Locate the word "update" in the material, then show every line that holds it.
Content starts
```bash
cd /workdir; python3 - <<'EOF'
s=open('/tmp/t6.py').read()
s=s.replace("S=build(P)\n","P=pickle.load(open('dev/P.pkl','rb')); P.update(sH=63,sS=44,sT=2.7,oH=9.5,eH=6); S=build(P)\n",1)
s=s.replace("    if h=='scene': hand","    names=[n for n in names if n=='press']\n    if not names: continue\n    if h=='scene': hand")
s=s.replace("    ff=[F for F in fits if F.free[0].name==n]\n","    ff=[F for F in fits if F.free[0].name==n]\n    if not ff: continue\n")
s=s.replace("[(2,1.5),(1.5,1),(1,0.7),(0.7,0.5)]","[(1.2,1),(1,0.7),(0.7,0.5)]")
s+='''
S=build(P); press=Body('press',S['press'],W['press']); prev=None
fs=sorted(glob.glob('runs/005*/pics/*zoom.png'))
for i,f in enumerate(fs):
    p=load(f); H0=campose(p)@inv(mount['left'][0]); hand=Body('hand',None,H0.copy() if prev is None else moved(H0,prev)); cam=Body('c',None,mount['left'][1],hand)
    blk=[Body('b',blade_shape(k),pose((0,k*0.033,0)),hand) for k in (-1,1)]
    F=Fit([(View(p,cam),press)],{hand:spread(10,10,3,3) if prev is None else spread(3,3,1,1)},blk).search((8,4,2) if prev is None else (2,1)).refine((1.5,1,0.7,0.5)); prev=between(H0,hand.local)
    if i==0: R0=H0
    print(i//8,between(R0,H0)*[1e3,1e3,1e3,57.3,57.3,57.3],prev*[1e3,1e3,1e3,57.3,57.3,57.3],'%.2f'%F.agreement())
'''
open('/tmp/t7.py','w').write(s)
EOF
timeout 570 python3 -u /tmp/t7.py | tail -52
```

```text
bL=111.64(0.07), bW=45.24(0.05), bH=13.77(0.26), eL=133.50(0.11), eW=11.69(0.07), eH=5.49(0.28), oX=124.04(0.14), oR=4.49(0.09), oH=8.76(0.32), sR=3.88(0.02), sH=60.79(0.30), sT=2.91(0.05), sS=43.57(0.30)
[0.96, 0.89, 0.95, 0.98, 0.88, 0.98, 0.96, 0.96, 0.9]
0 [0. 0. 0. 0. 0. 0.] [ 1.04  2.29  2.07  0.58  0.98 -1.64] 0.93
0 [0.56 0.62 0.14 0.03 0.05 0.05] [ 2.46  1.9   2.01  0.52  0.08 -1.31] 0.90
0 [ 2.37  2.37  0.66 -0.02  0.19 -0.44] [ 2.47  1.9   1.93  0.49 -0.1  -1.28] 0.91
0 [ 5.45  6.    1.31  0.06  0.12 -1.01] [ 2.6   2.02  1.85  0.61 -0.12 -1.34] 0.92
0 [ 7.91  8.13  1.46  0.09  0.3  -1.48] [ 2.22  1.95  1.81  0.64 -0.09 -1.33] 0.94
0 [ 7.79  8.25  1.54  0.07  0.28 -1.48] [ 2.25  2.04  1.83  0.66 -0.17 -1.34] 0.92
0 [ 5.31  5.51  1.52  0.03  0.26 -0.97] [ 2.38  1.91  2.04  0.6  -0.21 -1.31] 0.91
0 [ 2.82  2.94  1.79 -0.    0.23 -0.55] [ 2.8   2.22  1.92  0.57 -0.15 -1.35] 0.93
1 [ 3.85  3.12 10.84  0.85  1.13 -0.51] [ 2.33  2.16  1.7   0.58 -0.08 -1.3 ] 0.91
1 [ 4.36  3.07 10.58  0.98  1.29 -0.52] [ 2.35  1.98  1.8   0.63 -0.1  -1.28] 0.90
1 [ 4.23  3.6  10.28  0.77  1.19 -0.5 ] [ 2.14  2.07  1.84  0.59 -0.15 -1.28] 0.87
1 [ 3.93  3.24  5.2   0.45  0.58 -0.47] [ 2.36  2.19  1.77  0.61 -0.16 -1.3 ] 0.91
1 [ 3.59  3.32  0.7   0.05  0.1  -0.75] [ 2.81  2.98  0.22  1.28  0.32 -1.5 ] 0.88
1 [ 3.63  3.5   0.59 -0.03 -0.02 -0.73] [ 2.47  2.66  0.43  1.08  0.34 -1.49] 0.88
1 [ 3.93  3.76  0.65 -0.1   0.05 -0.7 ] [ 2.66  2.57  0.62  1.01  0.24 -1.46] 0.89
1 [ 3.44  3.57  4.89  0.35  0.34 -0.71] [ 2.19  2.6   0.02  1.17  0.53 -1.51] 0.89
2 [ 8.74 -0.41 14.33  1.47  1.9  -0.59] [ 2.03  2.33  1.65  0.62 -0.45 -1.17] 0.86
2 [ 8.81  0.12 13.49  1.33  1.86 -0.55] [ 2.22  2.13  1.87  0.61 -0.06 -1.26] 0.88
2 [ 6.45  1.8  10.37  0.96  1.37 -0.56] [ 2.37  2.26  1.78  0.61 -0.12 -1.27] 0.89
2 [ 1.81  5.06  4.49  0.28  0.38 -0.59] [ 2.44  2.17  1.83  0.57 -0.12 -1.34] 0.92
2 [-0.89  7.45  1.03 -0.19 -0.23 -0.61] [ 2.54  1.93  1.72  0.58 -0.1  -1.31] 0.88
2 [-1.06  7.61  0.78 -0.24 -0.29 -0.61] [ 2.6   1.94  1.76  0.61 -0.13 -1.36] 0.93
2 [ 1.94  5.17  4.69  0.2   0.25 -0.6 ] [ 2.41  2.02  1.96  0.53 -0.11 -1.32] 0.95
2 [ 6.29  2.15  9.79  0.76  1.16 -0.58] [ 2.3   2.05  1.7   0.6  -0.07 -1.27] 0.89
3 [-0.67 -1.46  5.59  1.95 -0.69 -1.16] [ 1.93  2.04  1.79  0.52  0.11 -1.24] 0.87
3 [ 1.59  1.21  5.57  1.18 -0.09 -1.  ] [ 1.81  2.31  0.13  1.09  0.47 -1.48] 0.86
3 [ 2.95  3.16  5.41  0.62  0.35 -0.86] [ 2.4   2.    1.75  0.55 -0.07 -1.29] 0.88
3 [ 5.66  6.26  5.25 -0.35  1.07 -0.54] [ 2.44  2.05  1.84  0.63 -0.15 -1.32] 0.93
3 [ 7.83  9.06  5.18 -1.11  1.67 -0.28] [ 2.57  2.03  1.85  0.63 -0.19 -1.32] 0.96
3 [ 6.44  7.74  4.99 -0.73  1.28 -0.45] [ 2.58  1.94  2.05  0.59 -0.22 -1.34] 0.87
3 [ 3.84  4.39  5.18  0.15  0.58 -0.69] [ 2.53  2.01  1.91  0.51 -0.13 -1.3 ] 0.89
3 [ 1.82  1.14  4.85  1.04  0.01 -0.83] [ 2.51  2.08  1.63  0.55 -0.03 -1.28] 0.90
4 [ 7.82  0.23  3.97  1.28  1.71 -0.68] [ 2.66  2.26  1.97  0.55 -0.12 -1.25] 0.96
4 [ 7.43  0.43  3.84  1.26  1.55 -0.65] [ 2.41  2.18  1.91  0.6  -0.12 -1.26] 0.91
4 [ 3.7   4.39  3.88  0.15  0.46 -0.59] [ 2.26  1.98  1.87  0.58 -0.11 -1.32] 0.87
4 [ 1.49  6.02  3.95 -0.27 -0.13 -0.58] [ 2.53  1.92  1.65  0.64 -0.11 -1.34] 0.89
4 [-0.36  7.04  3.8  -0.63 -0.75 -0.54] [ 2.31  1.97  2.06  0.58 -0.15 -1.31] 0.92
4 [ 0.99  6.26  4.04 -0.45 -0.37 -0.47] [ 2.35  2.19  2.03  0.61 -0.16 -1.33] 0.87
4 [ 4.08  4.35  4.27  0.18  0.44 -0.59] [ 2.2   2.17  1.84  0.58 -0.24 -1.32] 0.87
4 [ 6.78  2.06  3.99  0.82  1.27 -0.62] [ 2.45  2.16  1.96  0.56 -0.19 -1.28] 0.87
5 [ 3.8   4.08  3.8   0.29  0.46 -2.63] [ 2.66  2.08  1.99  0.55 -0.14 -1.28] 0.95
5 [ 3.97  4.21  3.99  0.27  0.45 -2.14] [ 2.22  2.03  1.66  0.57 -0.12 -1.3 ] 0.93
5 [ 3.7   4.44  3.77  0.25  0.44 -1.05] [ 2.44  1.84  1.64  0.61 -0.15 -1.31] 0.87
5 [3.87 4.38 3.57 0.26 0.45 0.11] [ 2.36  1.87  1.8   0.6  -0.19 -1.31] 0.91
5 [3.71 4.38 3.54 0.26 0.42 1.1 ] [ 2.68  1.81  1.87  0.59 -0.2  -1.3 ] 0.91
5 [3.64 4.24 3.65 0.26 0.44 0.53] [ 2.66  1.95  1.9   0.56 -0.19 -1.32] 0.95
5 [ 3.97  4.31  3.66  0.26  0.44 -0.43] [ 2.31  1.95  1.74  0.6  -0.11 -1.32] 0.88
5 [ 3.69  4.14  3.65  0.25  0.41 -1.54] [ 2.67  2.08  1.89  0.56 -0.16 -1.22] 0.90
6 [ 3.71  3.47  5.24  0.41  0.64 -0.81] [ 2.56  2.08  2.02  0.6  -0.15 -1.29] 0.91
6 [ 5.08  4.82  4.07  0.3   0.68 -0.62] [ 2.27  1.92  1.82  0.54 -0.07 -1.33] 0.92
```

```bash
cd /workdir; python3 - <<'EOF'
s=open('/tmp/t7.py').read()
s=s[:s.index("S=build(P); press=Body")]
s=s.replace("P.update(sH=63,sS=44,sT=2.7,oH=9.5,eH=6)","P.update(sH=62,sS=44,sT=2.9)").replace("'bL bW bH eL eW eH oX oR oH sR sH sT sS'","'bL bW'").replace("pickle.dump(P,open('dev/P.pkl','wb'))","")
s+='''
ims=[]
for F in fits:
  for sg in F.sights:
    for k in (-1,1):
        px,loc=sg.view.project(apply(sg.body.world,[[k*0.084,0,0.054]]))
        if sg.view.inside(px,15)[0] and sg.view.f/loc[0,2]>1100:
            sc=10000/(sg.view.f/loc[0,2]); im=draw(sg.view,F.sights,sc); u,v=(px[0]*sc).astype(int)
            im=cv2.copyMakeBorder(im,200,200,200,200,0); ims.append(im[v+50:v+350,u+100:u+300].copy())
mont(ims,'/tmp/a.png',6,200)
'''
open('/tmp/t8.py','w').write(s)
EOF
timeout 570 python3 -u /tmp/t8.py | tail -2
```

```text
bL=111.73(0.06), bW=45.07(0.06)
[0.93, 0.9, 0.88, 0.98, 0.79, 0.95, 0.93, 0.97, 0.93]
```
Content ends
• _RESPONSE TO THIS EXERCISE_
s=s.replace("S=build(P)\n","P=pickle.load(open('dev/P.pkl','rb')); P.update(sH=63,sS=44,sT=2.7,oH=9.5,eH=6); S=build(P)\n",1)
s=s.replace("P.update(sH=63,sS=44,sT=2.7,oH=9.5,eH=6)","P.update(sH=62,sS=44,sT=2.9)").replace("'bL bW bH eL eW eH oX oR oH sR sH sT sS'","'bL bW'").replace("pickle.dump(P,open('dev/P.pkl','wb'))","")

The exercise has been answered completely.